閖上中学の慰霊碑に献花する近藤(手前)ら楽天新人選手
Photo By スポニチ

 【君島圭介のスポーツと人間】スポーツ記者という職業柄、出張で全国を回ることが多い。滞在先で立ち寄る書店には地域色が出るから面白い。仙台市内の店先は羽生結弦の関連本が書棚を占拠する。

 平昌五輪に合わせて並んだわけではない。いつのぞいても増える一方だ。仙台出身の「プリンス」が地元の誇りとして、心底から愛されている証しだ。

 広島の店先はカープ関連本で真っ赤だ。大阪は何やら異様に黄色が目立つ。仙台で羽生に負けじと存在感を示すのは楽天のクリムゾンレッドだ。星野仙一監督が率いて東日本大震災の被災地に明るい光をもたらした13年シーズンを境に、楽天は本当に東北から愛されるチームになった。

 今年1月15日に育成を含めた新入団10選手が、震災で甚大な被害を受けた名取市の閖上(ゆりあげ)地区を訪れた。本拠の楽天生命パーク宮城からは車で40分もかからない。この地域ではあの日、700人以上が亡くなり、3930棟が津波で流出した。

 楽天の選手たちをエスコートしたのは当時、地元の中学校で教諭をしていた男性だった。その学校で教え子14人を亡くしたという。彼が語ったのは、その日が卒業式であったことへの痛恨。昼過ぎに下校となり、生徒たちはそれぞれの場所で14時46分を迎えた。

 「校舎は被害が少なかった。通常授業であれば助けられた命だった」

 その教諭が選手たちに手渡したのはある生徒の作文だった。生徒はその日が誕生日だった。「誕生ケーキを買ってきたよ」が、母と妹からの最後の連絡となった。

 ドラフト1位で入団した近藤弘樹投手(岡山商大)は「作文の子は僕と同学年なんです」と絶句した。震災後を記録した映像も上映された。当初は避難所でも元気に走り回っていた子供たちも、時間が経過するに連れて情緒が不安定になっていったという。

 映像の最後には被災地を訪れた楽天の選手たちと子供たちが楽しそうに遊ぶ姿が紹介された。その教諭から「皆さんの活躍は本当に被災者の励みになるんです」と教えられた。

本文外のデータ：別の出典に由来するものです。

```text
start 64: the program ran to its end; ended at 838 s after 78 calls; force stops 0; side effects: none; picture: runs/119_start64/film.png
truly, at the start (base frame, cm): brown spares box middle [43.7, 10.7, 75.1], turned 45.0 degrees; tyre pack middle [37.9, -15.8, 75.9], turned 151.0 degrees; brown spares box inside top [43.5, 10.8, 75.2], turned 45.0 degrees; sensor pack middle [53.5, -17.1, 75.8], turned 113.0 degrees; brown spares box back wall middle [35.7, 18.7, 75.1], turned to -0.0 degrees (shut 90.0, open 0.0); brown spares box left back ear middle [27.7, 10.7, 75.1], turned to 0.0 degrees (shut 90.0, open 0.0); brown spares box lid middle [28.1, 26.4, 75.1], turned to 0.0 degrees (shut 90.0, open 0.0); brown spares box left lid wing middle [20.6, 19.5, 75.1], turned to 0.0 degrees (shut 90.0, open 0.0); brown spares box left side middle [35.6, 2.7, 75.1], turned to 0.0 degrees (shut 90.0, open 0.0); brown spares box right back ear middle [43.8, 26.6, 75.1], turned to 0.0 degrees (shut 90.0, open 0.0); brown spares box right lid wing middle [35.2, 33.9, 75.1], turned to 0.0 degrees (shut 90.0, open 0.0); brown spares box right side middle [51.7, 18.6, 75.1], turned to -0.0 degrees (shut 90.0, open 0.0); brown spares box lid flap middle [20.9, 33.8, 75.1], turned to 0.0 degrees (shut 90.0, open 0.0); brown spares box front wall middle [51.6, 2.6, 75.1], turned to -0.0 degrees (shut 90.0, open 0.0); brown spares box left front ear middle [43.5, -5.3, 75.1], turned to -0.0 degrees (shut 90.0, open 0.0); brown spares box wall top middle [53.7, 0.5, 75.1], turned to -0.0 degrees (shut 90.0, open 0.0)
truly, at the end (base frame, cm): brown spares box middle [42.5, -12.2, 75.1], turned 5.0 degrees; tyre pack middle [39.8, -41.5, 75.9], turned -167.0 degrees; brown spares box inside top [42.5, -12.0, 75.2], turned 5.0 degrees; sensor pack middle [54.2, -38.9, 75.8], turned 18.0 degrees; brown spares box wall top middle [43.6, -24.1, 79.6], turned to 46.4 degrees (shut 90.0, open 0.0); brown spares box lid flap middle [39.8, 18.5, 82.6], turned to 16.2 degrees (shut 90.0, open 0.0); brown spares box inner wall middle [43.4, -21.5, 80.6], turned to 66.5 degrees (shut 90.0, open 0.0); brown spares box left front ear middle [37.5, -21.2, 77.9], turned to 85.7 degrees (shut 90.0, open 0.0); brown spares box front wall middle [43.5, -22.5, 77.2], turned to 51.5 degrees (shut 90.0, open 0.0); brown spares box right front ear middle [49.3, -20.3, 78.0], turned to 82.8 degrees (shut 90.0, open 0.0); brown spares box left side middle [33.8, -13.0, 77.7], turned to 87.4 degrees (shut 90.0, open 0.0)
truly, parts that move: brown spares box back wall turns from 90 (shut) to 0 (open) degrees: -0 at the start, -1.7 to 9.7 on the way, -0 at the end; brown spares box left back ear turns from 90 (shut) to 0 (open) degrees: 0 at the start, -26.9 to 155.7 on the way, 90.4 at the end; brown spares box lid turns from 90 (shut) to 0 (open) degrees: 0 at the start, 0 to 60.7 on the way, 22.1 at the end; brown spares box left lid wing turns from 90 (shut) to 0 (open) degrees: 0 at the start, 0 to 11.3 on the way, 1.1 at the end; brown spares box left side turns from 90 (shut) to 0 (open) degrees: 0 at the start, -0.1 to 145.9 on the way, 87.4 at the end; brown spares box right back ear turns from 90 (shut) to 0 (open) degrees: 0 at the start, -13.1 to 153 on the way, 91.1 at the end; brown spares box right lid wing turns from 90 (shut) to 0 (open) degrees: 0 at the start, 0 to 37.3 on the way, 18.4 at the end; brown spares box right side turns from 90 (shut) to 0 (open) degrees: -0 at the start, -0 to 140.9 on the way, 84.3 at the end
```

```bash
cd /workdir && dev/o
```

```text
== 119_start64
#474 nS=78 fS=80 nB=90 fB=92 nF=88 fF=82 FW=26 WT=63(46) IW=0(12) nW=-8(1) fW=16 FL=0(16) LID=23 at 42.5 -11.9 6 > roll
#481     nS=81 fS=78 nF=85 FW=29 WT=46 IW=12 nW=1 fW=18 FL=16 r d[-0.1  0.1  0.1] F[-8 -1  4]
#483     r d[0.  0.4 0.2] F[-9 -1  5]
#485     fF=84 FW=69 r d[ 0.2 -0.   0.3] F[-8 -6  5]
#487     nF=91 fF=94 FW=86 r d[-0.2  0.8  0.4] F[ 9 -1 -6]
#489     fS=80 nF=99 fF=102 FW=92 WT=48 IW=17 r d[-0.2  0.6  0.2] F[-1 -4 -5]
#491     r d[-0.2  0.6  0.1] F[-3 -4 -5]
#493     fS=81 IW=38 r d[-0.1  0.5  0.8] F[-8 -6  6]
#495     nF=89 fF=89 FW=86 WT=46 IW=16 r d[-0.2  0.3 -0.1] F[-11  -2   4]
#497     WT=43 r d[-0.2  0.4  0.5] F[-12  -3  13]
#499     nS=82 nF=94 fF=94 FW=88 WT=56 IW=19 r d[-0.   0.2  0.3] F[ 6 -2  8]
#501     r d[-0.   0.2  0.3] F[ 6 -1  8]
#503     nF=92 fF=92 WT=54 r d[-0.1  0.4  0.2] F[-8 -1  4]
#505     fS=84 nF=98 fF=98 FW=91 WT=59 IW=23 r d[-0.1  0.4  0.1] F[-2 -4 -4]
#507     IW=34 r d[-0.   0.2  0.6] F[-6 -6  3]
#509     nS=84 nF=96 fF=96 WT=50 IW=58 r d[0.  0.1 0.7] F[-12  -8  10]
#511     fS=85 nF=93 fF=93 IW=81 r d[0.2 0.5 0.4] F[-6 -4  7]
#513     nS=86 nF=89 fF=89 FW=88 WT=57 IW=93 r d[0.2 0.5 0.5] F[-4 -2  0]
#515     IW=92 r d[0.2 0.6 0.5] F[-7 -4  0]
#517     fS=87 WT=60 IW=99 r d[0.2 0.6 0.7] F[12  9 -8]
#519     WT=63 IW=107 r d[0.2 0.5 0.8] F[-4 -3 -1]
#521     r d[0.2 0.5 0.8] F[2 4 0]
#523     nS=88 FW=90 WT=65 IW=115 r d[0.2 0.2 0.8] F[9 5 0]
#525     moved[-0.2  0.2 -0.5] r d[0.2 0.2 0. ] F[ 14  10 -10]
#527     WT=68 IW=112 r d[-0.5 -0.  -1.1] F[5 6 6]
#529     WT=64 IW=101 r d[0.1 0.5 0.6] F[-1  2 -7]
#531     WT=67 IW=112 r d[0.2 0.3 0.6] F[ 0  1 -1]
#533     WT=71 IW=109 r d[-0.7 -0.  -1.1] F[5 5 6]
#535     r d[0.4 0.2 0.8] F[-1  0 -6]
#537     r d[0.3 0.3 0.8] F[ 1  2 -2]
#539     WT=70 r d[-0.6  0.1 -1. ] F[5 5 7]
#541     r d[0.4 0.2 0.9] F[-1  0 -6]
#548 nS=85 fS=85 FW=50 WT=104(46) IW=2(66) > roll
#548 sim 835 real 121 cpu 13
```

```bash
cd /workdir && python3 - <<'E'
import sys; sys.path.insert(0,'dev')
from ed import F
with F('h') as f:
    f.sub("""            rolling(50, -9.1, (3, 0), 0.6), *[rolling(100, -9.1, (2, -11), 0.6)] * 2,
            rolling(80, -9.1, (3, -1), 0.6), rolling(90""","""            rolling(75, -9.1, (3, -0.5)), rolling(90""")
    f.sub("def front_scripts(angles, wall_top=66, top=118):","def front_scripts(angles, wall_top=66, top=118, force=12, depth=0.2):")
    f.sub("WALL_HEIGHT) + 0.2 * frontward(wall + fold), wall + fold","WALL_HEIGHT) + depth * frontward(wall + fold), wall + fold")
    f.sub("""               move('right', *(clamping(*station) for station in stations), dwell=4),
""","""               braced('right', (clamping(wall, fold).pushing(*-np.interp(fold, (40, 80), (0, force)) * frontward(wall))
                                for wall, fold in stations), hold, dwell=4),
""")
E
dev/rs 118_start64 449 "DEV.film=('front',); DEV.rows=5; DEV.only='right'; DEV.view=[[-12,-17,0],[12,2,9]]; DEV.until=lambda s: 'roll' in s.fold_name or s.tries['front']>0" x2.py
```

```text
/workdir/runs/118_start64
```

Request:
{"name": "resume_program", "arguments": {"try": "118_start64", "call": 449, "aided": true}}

 6位入団の西巻賢二内野手(仙台育英)は福島出身。「今まで楽天の選手に勇気をもらっていた。これからは自分が与えたい。野球を通して笑顔になって欲しい」。東京電力の原発事故が起きた福島では、天気予報の最後に今もその日の放射線量を伝える。震災を経験した子供たちがプロ野球のグラウンドに立つほど時間は経過したが、目に見えない傷ほど大きい。自然に解決してくるほど時間は万能ではない。

 東北高在学中に仙台で被災した羽生は、甚大な被害を前にスケートを続けていいのか迷った。そんな時、同高の野球部員が避難所でボランティア活動しながらセンバツ出場する姿を見て自らの使命に気づき、再び氷上に戻ったという。

 東北高がセンバツ初戦を迎えた日のスポニチ本紙1面には「がんぱっぺ!東北」の見出しが躍った。あれから7年。3月11日がまた近づいてきた。(専門委員)

 ◆君島 圭介(きみしま・けいすけ)1968年6月29日、福島県生まれ。東京五輪男子マラソン銅メダリストの円谷幸吉は高校の大先輩。学生時代からスポーツ紙で原稿運びのアルバイトを始め、スポーツ報道との関わりは四半世紀を超える。現在はプロ野球遊軍記者。サッカー、ボクシング、マリンスポーツなど広い取材経験が宝。